Beth Huntington

Personal information
- Full name: Beth Mavis Huntingdon (Née: Carnie)
- Born: 15 July 1945 (age 80)
- Height: 1.79 m (5 ft 10 in)

Netball career
- Playing positions: GS, GA
- Years: National team / Caps
- 1974-75: New Zealand / 13

Medal record
Representing New Zealand
Netball World Cup
| Bronze medal – third place | 1975 Auckland | Tournament |

= Beth Huntington =

New Zealand netball player

Beth Huntington was a New Zealand netball player who represented her country on 13 occasions.

==Netball career==
Beth Mavis Huntingdon (née Carnie) was born on 15 July 1945. She made her debut for the Silver Ferns, the New Zealand national netball team, on 15 October 1974 against Singapore, en route to a tour of England, where New Zealand remained unbeaten. Playing as a goal shoot (GS), she was known for her idiosyncratic shooting style.
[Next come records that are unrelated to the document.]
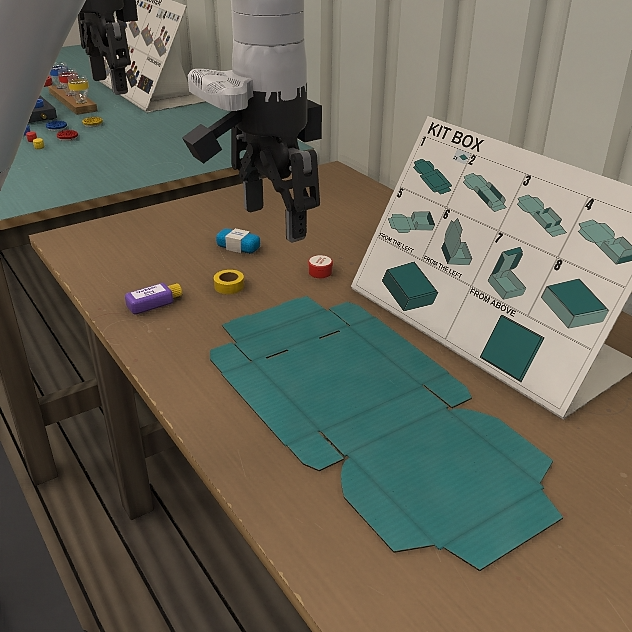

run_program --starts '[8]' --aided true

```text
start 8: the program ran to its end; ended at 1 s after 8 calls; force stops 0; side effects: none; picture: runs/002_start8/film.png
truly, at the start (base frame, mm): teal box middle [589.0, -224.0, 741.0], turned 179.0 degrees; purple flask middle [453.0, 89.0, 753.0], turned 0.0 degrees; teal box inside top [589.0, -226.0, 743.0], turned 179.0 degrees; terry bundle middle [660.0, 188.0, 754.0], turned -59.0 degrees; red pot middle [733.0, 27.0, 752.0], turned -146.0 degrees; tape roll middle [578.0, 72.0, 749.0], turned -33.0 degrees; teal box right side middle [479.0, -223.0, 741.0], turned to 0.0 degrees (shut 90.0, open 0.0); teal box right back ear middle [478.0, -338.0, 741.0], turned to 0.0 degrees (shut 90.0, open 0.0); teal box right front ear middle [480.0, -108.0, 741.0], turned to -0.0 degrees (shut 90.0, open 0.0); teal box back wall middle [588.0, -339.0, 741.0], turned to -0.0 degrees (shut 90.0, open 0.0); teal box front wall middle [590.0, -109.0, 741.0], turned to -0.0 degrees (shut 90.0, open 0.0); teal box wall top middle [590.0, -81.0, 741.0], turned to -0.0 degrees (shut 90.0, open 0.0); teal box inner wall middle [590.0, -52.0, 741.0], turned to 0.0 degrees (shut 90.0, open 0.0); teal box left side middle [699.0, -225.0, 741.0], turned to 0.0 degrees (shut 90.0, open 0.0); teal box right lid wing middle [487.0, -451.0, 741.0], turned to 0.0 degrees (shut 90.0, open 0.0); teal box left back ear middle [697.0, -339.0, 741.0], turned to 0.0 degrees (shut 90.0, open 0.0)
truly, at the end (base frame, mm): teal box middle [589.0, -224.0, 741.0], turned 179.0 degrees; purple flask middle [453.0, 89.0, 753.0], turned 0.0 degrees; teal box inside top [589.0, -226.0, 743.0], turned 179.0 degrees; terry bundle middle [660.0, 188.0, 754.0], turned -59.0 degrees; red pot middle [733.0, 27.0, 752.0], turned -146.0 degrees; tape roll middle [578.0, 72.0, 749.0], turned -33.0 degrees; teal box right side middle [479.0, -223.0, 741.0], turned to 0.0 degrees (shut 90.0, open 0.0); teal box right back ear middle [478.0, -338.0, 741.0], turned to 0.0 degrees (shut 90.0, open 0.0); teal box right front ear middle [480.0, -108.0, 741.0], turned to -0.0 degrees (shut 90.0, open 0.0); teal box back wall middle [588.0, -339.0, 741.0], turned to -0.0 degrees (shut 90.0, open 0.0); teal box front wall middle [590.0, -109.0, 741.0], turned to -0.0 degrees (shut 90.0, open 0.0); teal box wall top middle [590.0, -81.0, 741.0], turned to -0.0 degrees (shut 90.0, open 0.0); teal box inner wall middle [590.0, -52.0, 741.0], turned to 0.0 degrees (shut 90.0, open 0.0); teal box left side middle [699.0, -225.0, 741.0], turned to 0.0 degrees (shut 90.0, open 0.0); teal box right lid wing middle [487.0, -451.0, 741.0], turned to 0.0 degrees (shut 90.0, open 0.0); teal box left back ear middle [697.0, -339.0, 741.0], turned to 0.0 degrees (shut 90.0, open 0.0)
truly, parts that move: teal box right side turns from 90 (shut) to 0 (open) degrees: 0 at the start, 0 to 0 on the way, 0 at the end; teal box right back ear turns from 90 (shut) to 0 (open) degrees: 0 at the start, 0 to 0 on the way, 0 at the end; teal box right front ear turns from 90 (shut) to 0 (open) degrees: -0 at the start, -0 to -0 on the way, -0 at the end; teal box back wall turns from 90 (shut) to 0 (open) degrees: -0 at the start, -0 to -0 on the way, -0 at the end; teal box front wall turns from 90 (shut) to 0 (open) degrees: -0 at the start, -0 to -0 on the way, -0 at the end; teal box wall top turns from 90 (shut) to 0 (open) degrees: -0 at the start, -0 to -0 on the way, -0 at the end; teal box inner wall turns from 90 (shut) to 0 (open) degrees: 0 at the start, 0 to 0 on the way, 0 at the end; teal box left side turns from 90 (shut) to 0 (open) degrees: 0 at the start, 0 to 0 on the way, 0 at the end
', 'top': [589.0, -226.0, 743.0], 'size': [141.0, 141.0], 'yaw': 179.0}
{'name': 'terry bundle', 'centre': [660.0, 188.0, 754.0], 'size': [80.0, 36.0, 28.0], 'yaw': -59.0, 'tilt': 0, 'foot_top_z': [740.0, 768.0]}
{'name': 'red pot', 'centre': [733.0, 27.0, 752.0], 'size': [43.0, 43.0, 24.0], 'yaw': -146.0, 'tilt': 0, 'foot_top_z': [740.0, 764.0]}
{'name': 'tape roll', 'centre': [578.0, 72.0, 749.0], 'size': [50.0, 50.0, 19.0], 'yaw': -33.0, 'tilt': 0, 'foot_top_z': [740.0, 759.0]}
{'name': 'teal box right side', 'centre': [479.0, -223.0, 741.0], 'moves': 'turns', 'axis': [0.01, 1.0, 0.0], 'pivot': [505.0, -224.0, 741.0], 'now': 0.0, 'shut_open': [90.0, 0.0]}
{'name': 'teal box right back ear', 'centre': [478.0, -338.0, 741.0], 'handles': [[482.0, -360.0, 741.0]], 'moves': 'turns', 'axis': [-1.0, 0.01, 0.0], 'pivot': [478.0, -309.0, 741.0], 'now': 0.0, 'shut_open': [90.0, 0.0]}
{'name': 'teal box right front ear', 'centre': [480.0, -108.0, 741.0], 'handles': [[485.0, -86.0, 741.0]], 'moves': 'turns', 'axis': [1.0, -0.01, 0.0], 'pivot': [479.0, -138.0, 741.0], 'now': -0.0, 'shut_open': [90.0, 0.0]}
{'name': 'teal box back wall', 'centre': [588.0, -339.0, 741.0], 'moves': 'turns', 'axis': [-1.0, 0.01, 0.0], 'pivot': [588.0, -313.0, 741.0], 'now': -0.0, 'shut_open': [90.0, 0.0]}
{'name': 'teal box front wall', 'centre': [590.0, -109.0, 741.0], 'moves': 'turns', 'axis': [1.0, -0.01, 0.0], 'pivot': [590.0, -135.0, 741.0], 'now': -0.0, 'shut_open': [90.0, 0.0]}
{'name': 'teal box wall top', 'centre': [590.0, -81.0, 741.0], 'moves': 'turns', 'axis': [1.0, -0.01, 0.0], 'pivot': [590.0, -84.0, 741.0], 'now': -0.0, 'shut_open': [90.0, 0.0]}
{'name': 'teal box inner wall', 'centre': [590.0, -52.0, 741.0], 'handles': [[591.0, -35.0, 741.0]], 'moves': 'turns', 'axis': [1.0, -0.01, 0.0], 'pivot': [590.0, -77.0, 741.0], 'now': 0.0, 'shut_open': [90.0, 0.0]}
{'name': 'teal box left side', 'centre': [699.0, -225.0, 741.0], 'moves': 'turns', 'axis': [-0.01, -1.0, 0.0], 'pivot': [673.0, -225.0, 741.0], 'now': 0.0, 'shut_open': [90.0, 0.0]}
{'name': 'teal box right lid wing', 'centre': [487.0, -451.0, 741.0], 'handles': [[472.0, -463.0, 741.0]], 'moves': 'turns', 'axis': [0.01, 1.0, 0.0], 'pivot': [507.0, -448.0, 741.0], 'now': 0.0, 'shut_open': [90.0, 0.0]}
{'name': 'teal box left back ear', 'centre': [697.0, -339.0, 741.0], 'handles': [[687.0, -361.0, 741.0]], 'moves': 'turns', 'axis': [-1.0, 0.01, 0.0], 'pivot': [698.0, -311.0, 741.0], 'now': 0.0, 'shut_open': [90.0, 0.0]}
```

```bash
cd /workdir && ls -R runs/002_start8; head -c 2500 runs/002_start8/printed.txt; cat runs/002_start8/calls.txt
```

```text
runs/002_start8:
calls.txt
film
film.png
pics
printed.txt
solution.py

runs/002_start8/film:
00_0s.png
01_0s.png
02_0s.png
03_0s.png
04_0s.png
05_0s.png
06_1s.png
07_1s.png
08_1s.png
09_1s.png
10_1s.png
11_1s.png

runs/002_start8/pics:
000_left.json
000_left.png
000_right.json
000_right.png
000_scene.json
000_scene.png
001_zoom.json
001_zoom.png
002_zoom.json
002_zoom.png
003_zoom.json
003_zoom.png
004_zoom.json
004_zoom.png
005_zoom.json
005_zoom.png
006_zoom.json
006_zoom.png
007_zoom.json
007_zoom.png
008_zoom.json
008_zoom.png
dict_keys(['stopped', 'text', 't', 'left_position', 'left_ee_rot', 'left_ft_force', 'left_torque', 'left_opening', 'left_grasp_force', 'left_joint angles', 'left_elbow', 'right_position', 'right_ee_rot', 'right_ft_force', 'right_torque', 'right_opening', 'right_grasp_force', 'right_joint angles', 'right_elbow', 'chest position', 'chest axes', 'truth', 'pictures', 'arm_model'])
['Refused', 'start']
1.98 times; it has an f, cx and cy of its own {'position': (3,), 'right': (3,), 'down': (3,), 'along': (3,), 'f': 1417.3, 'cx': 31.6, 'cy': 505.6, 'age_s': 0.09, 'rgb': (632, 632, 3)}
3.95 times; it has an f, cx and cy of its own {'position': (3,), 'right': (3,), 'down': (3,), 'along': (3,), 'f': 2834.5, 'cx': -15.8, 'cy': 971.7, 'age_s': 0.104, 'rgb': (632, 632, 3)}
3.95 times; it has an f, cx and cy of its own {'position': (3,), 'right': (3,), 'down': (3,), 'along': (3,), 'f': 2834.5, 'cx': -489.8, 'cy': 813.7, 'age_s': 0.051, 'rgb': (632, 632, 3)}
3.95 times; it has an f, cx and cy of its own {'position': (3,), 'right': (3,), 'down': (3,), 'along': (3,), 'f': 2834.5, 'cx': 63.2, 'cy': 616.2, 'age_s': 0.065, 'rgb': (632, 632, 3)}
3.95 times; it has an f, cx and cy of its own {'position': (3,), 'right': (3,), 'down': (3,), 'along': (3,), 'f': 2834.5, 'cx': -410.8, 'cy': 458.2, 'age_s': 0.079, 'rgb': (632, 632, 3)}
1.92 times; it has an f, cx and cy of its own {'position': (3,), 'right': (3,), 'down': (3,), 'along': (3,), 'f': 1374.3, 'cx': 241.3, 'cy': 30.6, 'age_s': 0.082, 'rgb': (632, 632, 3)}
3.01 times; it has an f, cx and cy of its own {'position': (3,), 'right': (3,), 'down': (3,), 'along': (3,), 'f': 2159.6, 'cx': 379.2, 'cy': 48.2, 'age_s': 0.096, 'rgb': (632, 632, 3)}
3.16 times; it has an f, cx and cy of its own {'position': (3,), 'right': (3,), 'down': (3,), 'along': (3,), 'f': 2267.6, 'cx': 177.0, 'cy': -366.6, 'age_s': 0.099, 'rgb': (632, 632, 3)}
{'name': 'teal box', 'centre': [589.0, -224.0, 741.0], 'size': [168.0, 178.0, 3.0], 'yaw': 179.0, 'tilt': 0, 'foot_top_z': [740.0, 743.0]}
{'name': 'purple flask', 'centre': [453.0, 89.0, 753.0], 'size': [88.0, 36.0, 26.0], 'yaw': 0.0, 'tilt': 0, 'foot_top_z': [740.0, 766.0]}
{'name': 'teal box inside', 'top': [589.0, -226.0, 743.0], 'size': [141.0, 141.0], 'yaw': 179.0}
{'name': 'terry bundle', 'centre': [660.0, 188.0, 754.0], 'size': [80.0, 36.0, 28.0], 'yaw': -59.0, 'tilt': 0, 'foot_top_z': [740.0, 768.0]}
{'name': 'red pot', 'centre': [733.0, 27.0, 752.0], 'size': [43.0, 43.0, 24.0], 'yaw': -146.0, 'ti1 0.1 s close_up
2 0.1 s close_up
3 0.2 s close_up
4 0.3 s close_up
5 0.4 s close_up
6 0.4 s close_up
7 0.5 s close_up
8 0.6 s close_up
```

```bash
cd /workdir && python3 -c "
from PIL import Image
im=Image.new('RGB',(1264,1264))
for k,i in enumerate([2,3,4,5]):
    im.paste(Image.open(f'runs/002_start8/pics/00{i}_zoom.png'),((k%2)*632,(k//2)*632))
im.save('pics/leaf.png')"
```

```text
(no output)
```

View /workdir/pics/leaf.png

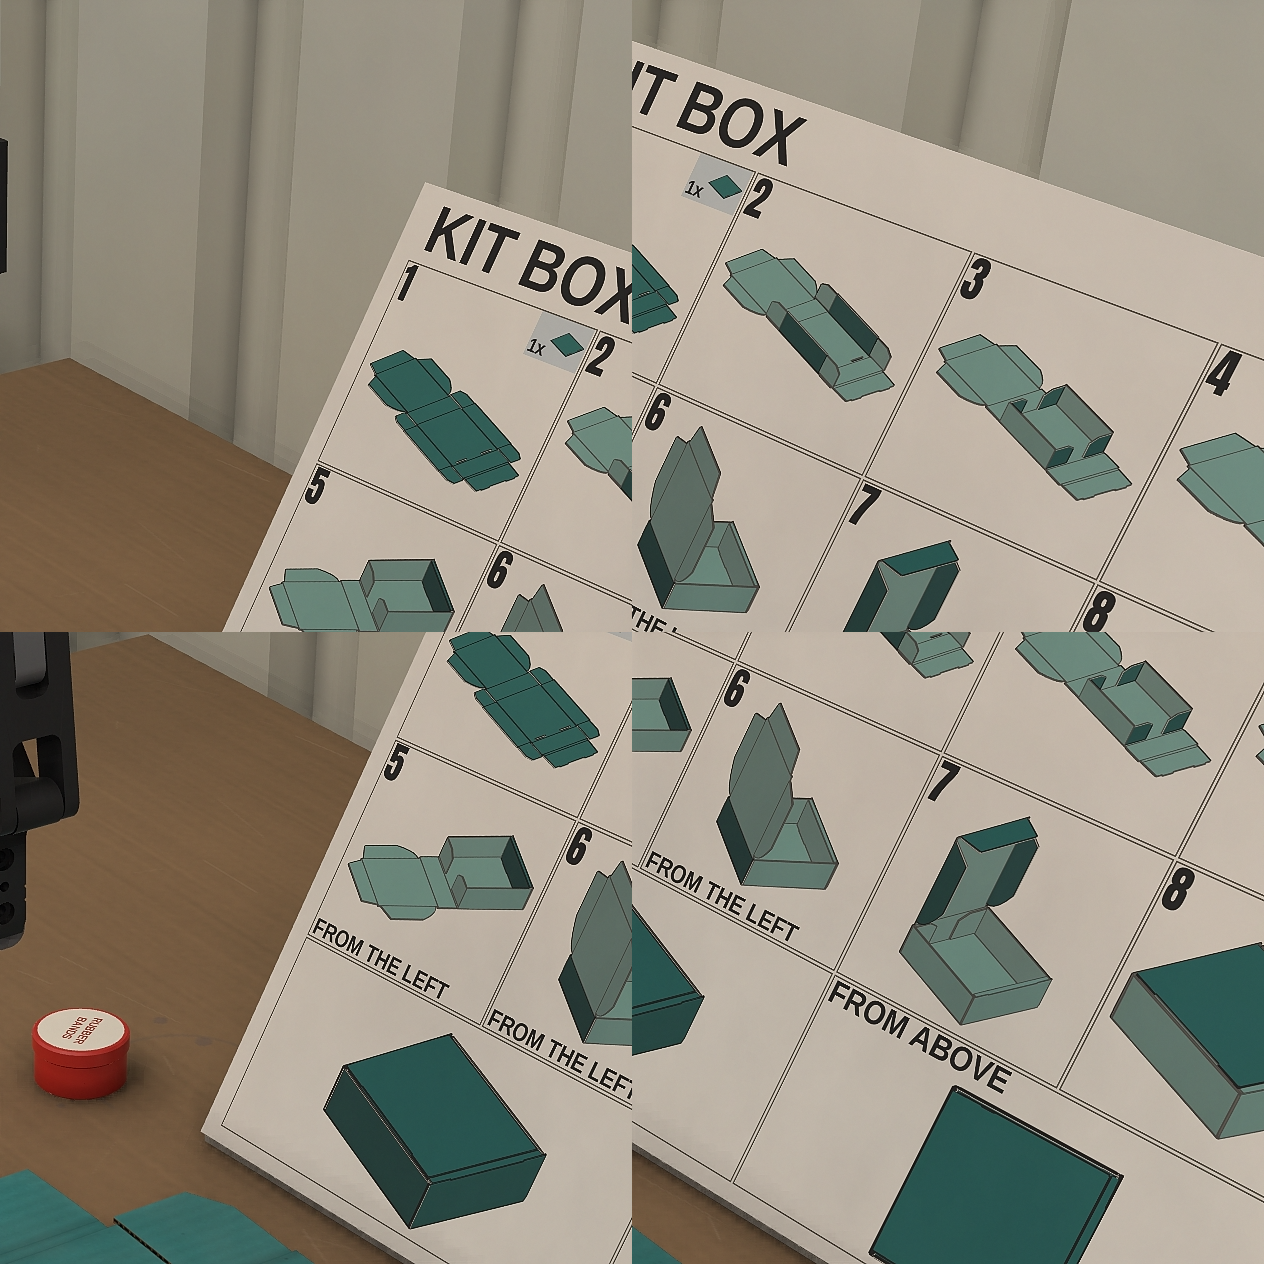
In 1975 she was selected for the Silver Ferns team to take part in the world championships, which were held in Auckland, New Zealand, with New Zealand finishing in third place.

After retiring from playing Huntington continued her involvement with netball as a coach and was made a Life Member of Northern Suburbs Netball in Wellington.